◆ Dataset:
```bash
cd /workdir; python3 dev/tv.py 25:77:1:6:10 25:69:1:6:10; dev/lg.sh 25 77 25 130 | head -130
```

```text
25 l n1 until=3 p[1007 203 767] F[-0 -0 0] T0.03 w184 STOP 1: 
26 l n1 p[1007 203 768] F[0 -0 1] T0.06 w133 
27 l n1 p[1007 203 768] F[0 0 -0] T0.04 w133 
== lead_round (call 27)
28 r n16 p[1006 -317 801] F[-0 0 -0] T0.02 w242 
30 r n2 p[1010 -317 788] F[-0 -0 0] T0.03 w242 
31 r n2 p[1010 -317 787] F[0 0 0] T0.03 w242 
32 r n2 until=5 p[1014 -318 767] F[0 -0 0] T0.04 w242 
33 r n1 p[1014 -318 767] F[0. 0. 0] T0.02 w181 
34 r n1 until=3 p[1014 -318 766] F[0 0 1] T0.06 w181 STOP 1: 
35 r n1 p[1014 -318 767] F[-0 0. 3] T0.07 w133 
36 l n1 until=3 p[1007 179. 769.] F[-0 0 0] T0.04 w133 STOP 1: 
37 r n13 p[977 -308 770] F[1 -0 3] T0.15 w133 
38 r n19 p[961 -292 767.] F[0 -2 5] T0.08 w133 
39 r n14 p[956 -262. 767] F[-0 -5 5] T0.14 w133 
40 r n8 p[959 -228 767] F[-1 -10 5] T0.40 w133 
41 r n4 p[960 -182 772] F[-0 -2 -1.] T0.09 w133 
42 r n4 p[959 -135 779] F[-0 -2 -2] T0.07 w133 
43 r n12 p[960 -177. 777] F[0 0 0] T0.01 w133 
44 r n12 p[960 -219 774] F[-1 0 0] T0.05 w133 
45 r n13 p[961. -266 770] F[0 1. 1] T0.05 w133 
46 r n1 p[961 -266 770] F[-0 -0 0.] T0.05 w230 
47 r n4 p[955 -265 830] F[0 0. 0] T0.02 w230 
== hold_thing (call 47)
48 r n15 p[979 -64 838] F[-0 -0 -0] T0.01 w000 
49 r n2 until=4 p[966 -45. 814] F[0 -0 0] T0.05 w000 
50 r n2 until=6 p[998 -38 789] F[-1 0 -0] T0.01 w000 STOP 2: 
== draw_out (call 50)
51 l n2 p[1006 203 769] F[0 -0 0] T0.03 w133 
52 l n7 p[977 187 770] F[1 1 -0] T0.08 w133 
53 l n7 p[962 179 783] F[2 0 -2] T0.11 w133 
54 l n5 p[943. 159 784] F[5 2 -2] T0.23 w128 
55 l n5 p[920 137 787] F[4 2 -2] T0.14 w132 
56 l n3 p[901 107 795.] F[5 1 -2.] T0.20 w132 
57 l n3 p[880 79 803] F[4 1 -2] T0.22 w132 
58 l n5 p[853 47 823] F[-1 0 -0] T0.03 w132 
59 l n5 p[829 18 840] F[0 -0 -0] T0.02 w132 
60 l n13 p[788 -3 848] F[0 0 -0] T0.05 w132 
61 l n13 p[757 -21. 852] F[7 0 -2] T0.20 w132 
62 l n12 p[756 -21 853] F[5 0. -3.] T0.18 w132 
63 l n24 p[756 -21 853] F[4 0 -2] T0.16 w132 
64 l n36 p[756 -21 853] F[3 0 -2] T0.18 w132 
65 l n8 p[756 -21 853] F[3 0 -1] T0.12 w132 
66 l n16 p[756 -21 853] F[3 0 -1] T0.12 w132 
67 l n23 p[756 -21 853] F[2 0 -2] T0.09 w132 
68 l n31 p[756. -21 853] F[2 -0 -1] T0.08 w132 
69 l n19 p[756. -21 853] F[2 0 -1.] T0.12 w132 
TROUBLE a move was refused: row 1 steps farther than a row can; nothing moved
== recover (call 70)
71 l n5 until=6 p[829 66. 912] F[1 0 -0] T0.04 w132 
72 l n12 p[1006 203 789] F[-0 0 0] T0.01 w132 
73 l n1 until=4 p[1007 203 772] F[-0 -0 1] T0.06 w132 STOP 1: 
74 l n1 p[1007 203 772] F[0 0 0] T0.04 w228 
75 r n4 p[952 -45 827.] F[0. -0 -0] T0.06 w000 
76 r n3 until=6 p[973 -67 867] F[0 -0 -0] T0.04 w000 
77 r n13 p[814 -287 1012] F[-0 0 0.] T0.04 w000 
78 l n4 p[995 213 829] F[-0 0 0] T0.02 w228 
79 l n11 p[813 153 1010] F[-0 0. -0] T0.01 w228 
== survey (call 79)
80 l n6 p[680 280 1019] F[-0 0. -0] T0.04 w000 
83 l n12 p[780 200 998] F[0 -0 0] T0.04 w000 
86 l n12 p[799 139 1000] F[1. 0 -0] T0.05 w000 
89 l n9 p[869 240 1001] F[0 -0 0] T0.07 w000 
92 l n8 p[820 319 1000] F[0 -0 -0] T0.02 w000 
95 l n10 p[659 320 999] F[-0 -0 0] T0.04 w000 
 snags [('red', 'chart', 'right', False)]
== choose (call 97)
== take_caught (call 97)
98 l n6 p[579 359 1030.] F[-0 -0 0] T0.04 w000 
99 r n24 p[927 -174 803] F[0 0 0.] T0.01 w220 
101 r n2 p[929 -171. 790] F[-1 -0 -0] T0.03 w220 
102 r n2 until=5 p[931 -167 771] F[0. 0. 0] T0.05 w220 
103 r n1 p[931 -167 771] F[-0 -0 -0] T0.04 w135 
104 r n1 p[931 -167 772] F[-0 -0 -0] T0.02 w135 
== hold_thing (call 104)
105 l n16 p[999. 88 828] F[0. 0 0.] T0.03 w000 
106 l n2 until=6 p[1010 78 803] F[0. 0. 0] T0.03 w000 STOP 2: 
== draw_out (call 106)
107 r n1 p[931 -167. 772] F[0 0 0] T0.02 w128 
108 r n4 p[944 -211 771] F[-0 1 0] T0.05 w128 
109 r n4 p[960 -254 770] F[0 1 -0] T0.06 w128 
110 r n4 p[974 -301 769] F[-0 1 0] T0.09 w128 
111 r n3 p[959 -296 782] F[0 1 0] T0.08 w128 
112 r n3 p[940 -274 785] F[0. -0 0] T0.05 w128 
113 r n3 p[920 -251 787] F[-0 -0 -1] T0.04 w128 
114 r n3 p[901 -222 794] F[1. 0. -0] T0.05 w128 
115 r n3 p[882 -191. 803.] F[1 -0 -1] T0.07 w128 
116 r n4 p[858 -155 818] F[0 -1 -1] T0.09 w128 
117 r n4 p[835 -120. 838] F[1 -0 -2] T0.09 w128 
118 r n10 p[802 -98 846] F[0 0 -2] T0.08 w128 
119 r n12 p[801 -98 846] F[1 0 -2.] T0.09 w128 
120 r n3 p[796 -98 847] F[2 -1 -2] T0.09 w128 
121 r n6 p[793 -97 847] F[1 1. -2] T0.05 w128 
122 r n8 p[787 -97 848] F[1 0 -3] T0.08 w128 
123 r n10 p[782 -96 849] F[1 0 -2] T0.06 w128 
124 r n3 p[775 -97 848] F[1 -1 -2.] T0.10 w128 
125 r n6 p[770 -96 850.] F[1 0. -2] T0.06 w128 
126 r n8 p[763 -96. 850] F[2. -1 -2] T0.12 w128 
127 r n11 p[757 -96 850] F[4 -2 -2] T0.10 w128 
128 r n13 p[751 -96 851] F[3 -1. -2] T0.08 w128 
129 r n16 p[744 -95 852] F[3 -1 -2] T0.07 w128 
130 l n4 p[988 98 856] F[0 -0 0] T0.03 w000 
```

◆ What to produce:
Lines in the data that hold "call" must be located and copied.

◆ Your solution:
== lead_round (call 27)
== hold_thing (call 47)
== draw_out (call 50)
== recover (call 70)
== survey (call 79)
== choose (call 97)
== take_caught (call 97)
== hold_thing (call 104)
== draw_out (call 106)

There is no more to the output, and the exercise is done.